Surgery
L’incision débute horizontalement en dessous de la patte des cheveux, se prolonge le long d’une ligne verticale devant l’oreille, contourne le lobule et se termine dans le cuir chevelu en arrière de l’oreille. Ces incisions se font dans des zones dissimulées mais laisseront des cicatrices visibles et définitives. La graisse excédentaire peut être aspirée au niveau du cou et du menton.
La peau des joues et du cou est décollée des plans profonds. Les muscles sont remis en tension. La peau est ensuite repositionnée et l’excès cutané est réséqué à la demande sans tension. La suture est généralement réalisée avec des fils résorbables. Un drainage peut être mis en place pour évacuer les sécrétions et éviter la formation d’un hématome. L’anesthésie utilisée peut être une anesthésie locale associée à une sédation ou une anesthésie générale. Le pansement est généralement assez volumineux, enveloppant le cuir chevelu.
Important information
This text provides basic information on the principles and procedure of cervicofacial lifting. A more detailed information sheet will be given to you during your consultation. A good understanding of the process and the expected result is essential before considering this intervention. It should be emphasized that the goal of this surgery is to bring improvement and not to achieve perfection. If your wishes are realistic, you will be satisfied with the result.
The initial consultation
La consultation initiale est l’occasion d’examiner votre visage, de discuter de vos motivations et de vous expliquer les résultats attendus.

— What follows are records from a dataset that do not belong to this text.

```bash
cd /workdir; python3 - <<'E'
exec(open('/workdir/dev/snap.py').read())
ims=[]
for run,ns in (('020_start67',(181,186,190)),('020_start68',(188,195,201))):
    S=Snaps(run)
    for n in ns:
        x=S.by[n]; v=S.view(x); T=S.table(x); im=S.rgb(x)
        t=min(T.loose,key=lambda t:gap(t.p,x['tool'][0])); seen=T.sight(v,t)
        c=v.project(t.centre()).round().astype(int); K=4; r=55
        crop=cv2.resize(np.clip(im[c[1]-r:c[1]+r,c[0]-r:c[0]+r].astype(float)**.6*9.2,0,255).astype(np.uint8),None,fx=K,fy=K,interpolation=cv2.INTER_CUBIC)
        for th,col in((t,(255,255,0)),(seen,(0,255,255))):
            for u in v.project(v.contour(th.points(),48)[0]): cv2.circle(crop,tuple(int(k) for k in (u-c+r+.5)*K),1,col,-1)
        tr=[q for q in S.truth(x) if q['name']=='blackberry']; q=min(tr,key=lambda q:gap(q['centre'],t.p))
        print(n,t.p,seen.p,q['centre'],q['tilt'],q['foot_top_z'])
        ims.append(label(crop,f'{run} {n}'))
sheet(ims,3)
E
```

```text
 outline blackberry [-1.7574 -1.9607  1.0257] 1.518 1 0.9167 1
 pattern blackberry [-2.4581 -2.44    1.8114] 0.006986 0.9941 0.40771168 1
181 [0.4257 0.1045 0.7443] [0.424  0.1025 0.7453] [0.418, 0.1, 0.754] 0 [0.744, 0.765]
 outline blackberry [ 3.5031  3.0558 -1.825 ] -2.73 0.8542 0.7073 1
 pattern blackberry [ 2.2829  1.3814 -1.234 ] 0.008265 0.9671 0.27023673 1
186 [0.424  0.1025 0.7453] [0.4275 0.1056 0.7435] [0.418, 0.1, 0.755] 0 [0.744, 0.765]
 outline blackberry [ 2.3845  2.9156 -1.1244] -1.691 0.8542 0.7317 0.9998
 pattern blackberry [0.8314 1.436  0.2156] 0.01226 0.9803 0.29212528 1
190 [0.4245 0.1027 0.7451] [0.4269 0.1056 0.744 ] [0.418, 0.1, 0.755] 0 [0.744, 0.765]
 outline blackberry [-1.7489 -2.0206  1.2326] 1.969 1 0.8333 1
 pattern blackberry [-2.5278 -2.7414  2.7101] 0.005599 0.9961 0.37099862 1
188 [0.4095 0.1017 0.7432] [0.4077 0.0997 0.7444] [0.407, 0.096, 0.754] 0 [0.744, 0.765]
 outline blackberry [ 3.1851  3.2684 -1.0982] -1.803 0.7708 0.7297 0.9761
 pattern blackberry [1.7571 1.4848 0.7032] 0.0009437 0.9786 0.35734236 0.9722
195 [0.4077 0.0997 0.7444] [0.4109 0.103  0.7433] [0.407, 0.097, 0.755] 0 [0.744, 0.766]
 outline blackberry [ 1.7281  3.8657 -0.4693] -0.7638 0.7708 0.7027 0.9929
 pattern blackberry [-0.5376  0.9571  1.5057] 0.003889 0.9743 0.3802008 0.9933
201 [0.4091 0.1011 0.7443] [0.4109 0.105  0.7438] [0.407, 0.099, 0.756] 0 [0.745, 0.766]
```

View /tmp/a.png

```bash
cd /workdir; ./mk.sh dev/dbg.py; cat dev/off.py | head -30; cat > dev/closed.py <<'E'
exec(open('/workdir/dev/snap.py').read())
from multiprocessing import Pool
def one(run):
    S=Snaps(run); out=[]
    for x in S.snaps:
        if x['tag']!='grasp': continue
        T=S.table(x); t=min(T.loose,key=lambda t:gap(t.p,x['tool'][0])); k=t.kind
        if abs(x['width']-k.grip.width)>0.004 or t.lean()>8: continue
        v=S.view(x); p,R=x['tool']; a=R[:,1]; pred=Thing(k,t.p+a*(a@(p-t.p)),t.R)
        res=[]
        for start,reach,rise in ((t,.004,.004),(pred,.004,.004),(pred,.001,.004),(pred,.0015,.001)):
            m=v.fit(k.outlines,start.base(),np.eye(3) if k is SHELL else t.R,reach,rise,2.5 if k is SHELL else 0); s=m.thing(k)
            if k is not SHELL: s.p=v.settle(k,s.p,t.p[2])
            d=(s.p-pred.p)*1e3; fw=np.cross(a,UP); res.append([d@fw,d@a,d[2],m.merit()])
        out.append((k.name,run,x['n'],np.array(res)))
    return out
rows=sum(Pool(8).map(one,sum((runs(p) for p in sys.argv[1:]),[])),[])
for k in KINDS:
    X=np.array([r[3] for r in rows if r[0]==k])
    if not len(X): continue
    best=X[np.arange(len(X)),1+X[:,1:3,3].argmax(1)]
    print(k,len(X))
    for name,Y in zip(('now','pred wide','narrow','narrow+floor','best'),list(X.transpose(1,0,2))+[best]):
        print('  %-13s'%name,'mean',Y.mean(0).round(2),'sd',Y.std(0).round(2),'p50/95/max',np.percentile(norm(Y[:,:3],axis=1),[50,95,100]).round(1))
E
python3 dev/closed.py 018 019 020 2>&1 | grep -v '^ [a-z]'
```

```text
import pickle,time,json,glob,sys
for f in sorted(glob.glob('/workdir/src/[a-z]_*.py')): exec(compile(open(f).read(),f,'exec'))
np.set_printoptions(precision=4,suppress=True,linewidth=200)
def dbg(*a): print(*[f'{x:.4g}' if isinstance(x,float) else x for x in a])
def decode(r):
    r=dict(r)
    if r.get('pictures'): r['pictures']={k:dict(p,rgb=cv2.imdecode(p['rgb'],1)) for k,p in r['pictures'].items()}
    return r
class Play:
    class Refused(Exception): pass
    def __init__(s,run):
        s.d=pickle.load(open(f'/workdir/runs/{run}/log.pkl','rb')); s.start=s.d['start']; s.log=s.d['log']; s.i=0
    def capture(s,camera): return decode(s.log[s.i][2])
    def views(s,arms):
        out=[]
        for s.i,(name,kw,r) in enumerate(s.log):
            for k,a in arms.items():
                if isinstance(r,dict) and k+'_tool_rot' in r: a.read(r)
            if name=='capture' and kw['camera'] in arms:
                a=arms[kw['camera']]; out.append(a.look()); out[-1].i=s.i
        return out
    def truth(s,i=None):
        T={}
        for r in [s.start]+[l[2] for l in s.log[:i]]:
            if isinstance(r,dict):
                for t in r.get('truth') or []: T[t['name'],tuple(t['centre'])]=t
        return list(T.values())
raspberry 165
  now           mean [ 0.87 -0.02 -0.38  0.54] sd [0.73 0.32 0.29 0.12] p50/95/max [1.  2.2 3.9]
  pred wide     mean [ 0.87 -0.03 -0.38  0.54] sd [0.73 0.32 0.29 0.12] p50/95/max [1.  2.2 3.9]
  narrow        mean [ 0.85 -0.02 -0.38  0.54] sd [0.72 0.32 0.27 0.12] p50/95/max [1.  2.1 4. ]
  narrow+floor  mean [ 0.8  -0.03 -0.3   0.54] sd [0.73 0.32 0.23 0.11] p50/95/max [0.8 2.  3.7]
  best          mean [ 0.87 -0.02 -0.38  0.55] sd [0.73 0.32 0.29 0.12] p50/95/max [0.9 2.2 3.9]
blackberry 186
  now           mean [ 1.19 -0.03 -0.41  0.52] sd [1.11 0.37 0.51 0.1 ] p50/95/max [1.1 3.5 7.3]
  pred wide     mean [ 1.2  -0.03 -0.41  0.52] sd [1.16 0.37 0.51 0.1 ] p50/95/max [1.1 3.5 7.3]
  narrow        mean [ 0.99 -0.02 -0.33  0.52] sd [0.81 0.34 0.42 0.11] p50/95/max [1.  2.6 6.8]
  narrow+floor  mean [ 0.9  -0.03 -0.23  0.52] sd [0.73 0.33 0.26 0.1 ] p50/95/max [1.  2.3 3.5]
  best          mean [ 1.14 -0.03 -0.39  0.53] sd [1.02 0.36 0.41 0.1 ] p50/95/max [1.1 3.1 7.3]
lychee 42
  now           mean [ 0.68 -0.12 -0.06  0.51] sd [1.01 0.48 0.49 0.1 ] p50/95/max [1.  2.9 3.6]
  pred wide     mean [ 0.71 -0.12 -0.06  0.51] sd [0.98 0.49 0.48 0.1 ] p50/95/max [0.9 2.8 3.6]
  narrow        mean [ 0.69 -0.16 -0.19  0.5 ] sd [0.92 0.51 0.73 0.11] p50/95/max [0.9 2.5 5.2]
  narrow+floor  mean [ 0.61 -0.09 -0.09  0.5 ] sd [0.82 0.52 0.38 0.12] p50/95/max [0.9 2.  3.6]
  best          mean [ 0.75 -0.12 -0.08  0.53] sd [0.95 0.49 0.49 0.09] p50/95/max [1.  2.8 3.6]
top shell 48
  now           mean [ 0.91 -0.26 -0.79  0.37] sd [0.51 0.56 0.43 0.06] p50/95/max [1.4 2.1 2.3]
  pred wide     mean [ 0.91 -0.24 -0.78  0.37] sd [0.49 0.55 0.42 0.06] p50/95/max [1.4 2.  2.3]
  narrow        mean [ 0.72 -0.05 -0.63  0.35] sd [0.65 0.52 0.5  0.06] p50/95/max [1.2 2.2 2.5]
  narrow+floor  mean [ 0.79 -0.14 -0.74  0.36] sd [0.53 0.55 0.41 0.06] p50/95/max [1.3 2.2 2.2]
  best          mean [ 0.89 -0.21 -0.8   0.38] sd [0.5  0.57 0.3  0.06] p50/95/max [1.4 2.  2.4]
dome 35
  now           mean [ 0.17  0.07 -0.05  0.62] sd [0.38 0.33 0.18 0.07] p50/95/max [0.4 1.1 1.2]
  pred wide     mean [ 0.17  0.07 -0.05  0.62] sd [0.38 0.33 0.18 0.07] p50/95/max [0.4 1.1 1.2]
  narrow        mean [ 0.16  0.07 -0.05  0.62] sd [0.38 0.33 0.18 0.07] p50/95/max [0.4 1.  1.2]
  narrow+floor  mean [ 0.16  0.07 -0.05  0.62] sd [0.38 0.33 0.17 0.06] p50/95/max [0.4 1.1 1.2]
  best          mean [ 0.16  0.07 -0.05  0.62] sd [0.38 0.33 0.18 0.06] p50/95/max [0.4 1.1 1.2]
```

L’interrogatoire et l’examen permet de rechercher d’éventuelles pathologies qui pourraient entraîner des complications, telle que l’hypertension artérielle non contrôlée, les troubles de la coagulation ou le tabagisme.
Complications
Any surgical procedure, even carried out competently in conditions of maximum safety, carries a risk of complications. These complications are infrequent and usually minimal in this situation. There are risks of bruising, infection or reaction to anesthesia. It should be noted that the anesthetic techniques, the products used and the monitoring methods have made immense progress. They offer optimal safety, especially when the intervention is performed outside the emergency room and in a healthy person, but they can nevertheless involve risks of serious complications. The accidental injury to the nerve that controls the muscles of mimicry is exceptional. It causes usually temporary paralysis.
Ce qui n’est pas corrigé par l’intervention
Un lifting consiste en une remise en tension des tissus. La qualité de la peau n’est pas modifiée. Les rides d’expressions, les rides de la patte d’oie ou les rides péribuccales ne sont pas modifiées. Les fractures profondes sont améliorées par la tension exercée sur la peau sans jamais disparaître complètement. L’aspect des paupières n’est pas corrigé par un lifting cervico-facial isolé.
Before surgery
It is imperative to stop smoking at least two months before the surgery. The intake of aspirin is prohibited 10 days before the operation. Before the surgery, it is necessary to wash the body and the hair with an antiseptic soap. You should not wear make-up, wear contact lenses, jewelery or removable dental appliances when you arrive at the operating room. It is important to plan a person who can accompany you home after your hospitalization and who will possibly help you during the first days after your surgery.
Operative suites
The postoperative effects are generally not very painful. Hospitalization for the night following surgery is usually sufficient. During the first few days, there is usually swelling, which can be severe, and bruising of the neck and chin. It is necessary to have reduced activity for at least 3 to 5 days and to avoid any major effort for a month. Bruising and edema are visible for two to three weeks. Scars can be hidden in the front and back by the hair. The only visible area in front of the ear can be temporarily masked by covering makeup from the 6th day. Resumption of professional activity is possible after two to three weeks.
Post-operative consultations
A consultation is necessary:
- As an emergency if complications are suspected (fever, violent or throbbing pain, severe redness, continuous bleeding).
- On the 2nd day on average.
- Between the 7th and 10th day to control good healing.
- In the 2nd month and in the 6th month.